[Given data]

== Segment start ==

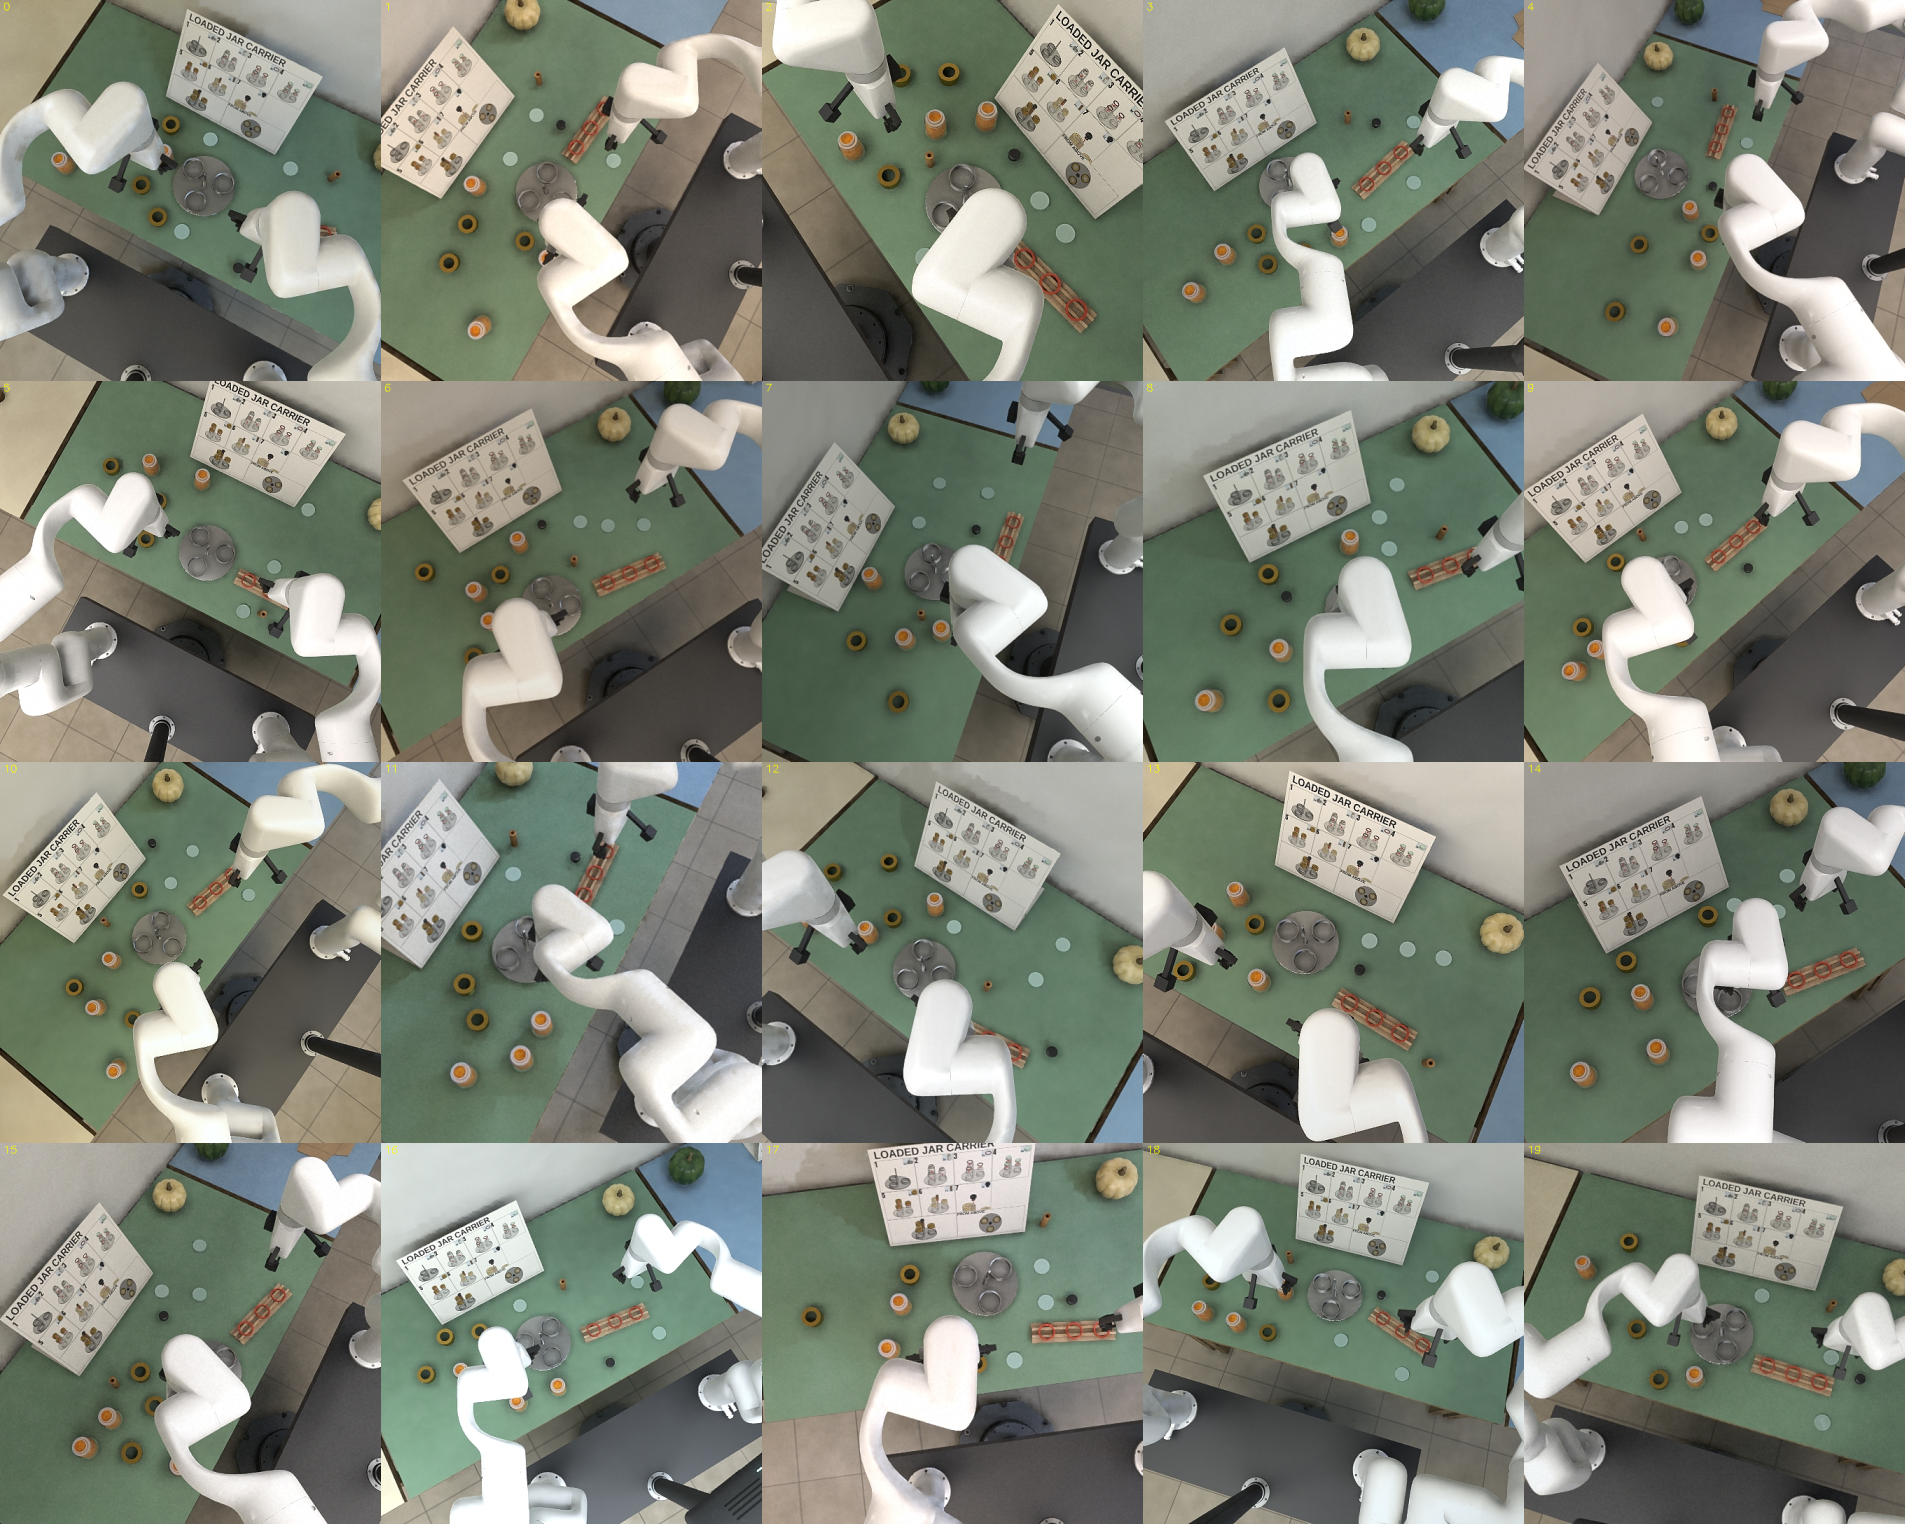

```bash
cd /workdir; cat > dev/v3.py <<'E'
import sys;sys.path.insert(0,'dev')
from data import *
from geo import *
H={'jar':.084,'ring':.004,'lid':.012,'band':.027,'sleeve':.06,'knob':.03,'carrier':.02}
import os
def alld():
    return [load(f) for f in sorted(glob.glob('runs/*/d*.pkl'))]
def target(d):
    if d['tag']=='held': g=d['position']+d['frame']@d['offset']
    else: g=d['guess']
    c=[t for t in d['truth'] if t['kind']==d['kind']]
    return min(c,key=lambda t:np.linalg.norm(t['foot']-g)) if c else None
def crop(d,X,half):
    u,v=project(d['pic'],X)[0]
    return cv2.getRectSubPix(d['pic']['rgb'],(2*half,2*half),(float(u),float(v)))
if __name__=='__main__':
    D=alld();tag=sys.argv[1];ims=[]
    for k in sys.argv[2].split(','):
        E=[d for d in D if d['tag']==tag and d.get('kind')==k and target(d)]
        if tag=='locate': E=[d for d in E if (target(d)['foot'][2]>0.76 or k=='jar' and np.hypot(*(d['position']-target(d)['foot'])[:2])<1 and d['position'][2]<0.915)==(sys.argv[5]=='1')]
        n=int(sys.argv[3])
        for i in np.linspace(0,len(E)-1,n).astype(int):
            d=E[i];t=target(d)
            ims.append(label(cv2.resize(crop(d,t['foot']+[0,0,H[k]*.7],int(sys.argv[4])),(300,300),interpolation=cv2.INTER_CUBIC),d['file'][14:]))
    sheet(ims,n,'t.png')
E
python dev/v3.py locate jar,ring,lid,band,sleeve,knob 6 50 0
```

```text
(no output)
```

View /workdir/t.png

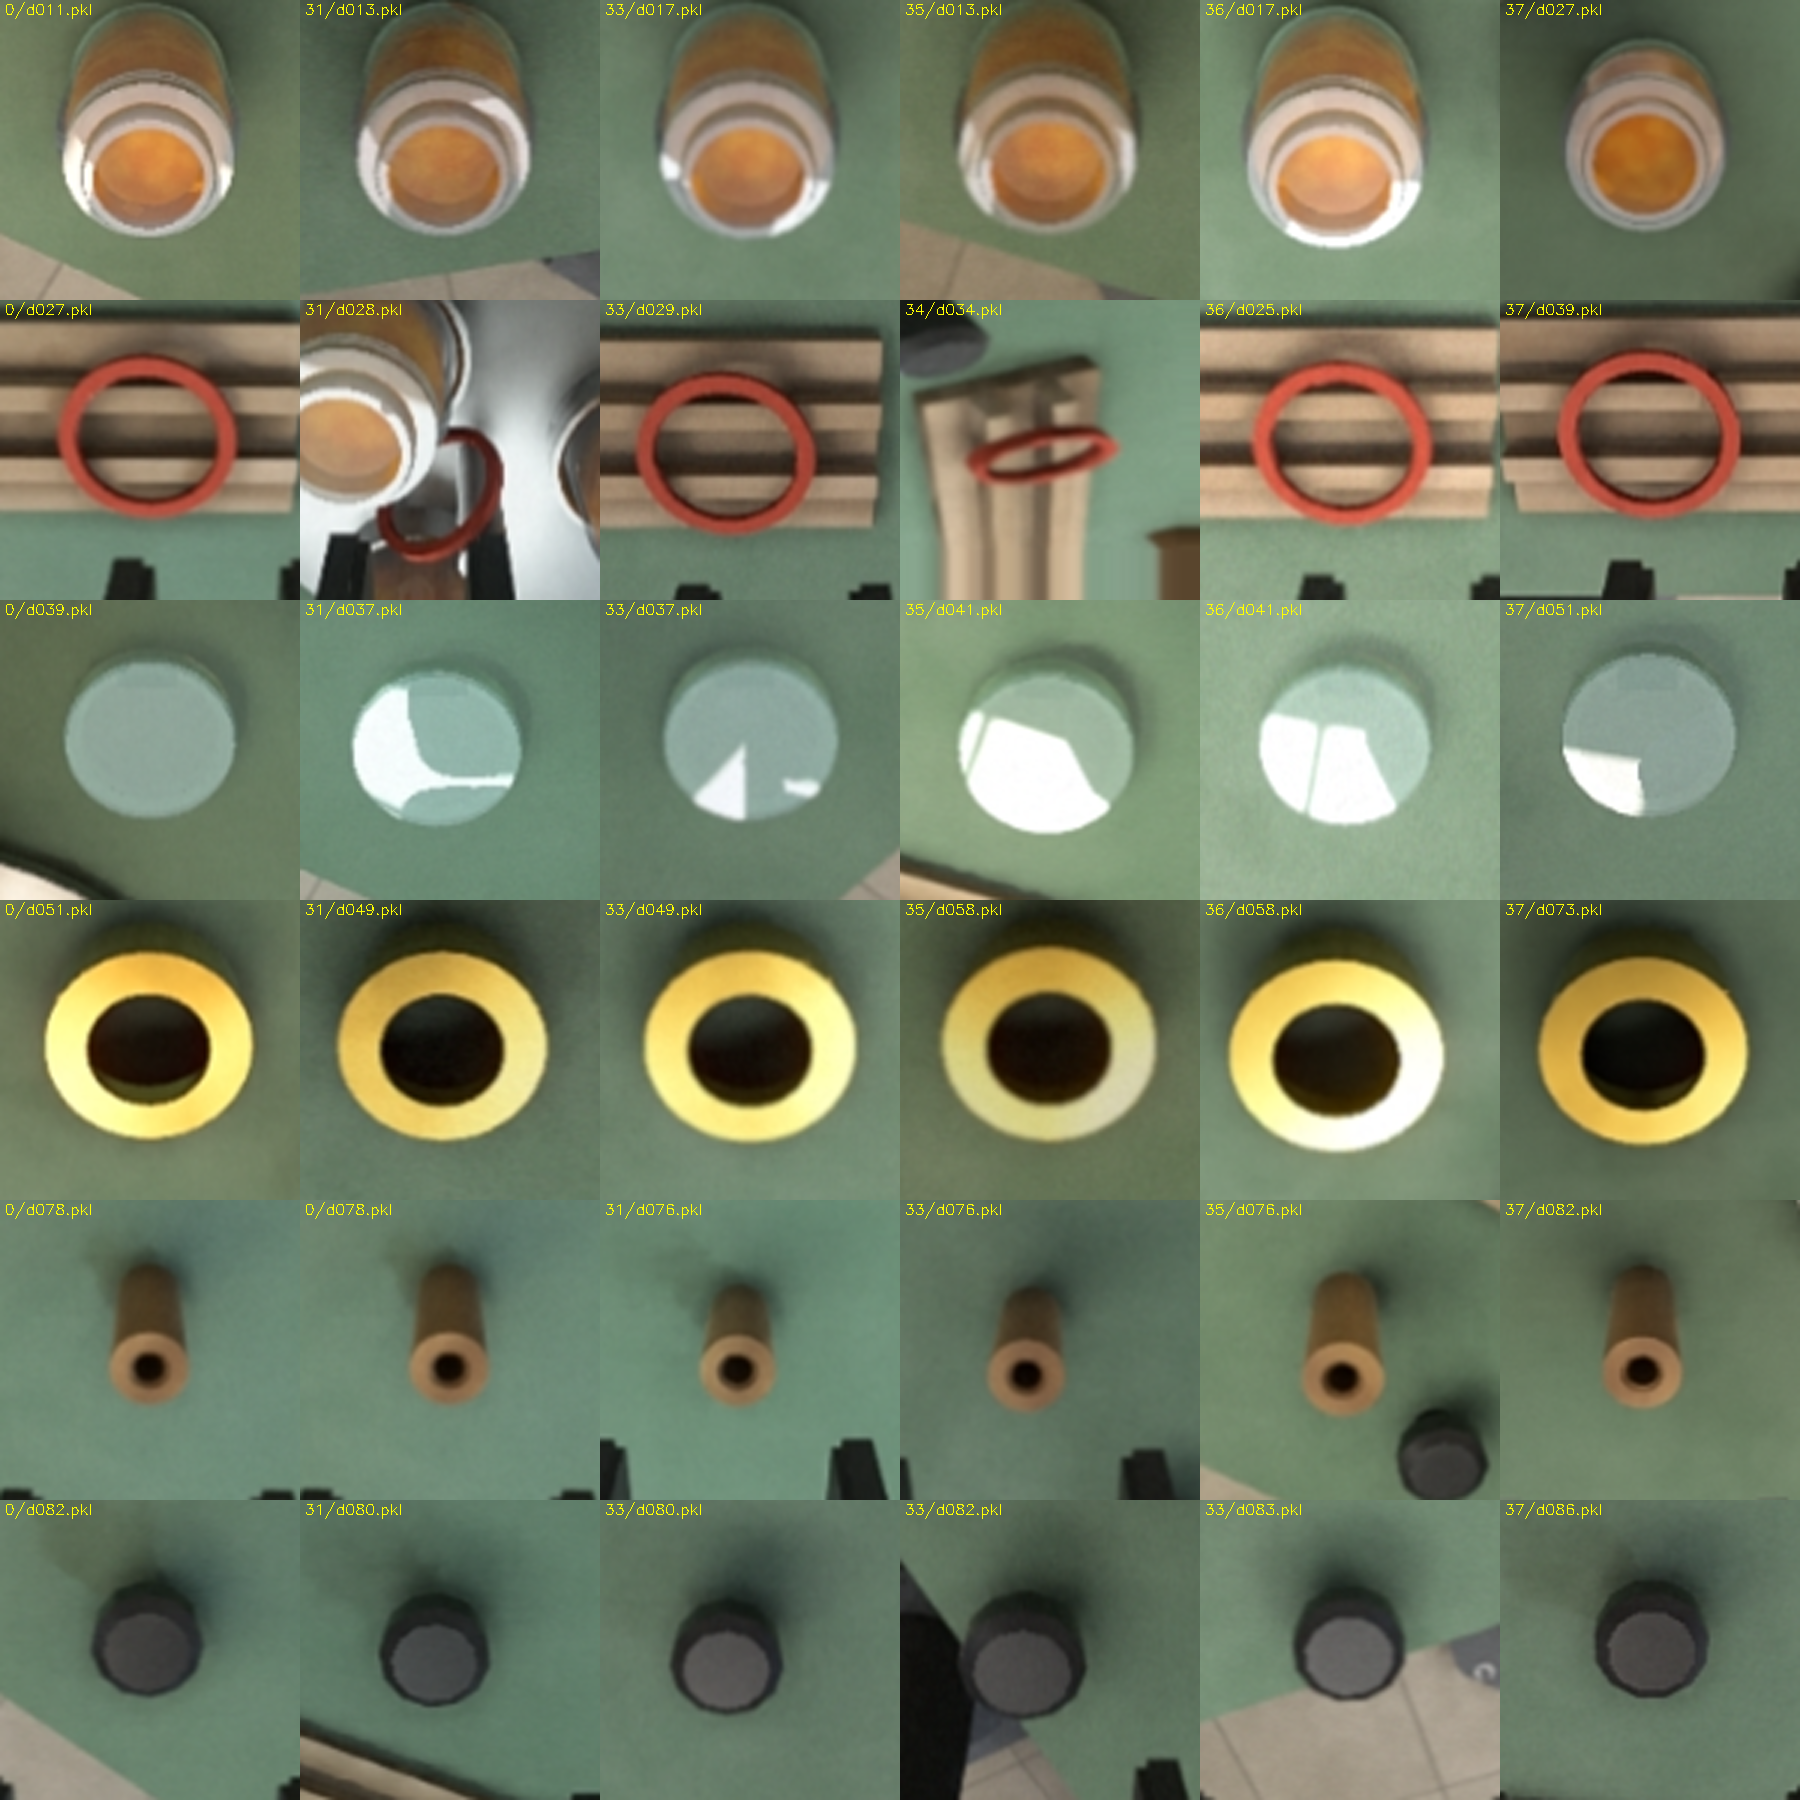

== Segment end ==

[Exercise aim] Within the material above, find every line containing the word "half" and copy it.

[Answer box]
def crop(d,X,half):
    return cv2.getRectSubPix(d['pic']['rgb'],(2*half,2*half),(float(u),float(v)))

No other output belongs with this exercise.